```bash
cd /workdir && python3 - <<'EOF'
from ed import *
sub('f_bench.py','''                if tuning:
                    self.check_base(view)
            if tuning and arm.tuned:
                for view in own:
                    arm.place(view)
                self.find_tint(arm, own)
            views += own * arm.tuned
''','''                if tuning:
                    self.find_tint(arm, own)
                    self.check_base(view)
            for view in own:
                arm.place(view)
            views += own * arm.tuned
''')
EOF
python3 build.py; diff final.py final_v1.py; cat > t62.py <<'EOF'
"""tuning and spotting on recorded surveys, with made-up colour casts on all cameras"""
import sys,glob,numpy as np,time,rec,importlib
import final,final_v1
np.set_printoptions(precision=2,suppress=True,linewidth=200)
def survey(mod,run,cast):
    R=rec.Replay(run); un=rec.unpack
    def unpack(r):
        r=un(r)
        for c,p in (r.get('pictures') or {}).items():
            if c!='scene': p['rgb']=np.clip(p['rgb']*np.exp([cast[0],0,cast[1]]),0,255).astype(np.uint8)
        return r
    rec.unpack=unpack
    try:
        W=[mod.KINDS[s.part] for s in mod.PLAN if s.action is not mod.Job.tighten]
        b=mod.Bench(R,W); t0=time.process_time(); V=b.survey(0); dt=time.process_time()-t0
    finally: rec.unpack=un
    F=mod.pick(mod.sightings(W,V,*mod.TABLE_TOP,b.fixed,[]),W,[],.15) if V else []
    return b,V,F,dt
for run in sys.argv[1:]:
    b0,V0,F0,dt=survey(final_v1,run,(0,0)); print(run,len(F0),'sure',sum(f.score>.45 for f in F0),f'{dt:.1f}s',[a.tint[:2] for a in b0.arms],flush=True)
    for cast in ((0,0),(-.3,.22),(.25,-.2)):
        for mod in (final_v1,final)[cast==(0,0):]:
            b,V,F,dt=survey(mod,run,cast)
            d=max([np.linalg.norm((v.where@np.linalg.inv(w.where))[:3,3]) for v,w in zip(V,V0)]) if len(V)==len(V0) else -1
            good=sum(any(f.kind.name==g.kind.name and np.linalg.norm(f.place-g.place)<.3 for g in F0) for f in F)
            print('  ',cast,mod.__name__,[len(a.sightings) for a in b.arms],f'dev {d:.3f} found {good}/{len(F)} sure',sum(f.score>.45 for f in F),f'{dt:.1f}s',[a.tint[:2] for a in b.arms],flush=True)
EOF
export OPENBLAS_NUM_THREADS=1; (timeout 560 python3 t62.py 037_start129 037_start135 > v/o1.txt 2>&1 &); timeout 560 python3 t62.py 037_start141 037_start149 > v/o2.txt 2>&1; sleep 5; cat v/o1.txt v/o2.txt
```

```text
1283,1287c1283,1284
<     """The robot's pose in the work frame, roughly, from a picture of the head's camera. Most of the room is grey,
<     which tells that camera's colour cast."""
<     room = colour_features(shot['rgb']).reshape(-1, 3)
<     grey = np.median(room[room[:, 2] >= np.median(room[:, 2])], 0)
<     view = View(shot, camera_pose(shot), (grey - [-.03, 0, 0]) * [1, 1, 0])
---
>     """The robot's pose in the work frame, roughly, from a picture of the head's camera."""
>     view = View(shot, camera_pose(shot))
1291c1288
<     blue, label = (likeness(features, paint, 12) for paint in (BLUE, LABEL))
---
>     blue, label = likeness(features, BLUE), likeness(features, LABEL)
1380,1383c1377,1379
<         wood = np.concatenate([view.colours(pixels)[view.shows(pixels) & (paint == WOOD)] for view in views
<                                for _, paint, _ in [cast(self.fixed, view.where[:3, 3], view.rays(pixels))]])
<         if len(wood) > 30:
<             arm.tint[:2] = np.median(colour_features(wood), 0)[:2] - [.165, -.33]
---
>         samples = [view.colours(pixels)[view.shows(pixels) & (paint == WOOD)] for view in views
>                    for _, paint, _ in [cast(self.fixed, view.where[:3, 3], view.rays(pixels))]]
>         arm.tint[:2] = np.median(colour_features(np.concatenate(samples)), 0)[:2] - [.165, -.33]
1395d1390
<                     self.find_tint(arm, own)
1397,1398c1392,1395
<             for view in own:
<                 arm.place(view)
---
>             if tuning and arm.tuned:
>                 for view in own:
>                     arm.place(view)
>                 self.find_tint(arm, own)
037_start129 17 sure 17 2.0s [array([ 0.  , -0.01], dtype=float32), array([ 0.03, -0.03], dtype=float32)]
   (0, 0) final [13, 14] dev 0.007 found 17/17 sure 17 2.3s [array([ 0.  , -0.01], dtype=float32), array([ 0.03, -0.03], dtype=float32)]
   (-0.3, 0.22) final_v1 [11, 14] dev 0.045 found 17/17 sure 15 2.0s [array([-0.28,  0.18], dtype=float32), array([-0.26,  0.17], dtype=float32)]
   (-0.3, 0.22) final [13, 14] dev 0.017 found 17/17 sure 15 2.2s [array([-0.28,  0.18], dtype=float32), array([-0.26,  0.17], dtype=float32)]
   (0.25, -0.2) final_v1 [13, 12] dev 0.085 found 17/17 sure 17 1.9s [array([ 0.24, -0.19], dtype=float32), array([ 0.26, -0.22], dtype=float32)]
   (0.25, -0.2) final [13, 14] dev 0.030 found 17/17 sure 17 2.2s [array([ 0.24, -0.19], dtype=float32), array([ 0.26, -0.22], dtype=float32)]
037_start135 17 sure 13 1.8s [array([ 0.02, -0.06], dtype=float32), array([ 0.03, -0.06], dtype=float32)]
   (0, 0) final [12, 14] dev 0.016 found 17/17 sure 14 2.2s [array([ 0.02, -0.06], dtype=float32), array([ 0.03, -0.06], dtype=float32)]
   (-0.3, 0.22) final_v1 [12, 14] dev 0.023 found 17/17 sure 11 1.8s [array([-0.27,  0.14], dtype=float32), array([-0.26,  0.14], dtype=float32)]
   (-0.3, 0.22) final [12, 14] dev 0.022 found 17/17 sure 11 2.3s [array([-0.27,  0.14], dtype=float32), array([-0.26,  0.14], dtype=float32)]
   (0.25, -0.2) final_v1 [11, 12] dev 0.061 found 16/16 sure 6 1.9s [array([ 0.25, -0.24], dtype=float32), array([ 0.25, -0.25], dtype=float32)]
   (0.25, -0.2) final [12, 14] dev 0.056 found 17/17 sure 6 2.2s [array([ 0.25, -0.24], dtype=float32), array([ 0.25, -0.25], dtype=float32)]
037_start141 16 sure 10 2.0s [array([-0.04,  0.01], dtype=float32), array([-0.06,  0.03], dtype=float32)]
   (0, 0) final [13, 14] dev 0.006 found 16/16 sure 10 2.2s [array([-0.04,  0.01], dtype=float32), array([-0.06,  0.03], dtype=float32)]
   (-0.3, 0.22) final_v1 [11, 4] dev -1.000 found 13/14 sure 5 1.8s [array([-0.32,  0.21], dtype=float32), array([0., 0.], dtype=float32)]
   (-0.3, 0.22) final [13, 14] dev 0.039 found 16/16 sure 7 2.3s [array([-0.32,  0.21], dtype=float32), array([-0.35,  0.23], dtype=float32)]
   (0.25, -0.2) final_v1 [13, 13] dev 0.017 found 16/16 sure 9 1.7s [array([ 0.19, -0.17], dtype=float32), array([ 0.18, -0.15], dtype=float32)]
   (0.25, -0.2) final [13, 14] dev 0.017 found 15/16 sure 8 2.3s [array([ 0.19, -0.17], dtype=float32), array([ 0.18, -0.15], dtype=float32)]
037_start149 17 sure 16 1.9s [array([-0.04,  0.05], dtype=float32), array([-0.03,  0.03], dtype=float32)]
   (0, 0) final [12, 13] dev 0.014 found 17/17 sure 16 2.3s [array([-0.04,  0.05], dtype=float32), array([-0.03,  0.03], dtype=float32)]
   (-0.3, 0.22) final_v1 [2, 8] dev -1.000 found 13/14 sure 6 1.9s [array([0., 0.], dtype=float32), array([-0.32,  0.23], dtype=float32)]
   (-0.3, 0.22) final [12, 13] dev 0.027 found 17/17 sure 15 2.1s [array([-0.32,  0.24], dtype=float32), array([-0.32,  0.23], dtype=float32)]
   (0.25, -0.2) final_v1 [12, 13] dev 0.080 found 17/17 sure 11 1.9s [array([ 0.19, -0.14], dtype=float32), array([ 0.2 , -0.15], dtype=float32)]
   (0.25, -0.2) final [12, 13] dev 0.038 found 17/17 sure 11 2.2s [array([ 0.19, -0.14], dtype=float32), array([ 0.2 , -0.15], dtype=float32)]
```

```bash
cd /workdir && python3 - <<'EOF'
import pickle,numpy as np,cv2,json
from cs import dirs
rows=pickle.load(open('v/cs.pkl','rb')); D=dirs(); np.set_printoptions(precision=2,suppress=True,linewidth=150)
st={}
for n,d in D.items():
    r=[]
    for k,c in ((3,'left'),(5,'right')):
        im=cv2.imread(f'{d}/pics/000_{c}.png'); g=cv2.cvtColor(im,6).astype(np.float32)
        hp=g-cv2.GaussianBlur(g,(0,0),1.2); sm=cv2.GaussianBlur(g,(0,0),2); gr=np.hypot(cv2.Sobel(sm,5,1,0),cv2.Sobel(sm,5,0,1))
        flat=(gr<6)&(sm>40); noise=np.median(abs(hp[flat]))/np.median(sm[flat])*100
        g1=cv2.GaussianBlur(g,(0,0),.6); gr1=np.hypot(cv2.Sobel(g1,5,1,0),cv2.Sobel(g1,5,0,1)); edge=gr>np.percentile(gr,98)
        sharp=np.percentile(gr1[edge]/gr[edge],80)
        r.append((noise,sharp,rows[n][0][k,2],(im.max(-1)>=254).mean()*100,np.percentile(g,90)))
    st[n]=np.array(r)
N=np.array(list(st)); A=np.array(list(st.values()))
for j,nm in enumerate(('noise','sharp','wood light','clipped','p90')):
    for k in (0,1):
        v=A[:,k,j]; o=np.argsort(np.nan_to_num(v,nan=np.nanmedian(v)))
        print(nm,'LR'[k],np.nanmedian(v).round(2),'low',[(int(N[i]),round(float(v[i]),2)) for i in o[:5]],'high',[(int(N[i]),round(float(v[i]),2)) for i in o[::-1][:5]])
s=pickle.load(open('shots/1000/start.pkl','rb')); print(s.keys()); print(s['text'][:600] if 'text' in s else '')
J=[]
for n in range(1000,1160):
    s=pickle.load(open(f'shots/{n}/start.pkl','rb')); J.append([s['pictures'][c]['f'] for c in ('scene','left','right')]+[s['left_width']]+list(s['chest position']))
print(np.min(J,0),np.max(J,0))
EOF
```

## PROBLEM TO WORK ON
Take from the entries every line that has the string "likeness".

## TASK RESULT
<     blue, label = (likeness(features, paint, 12) for paint in (BLUE, LABEL))
>     blue, label = likeness(features, BLUE), likeness(features, LABEL)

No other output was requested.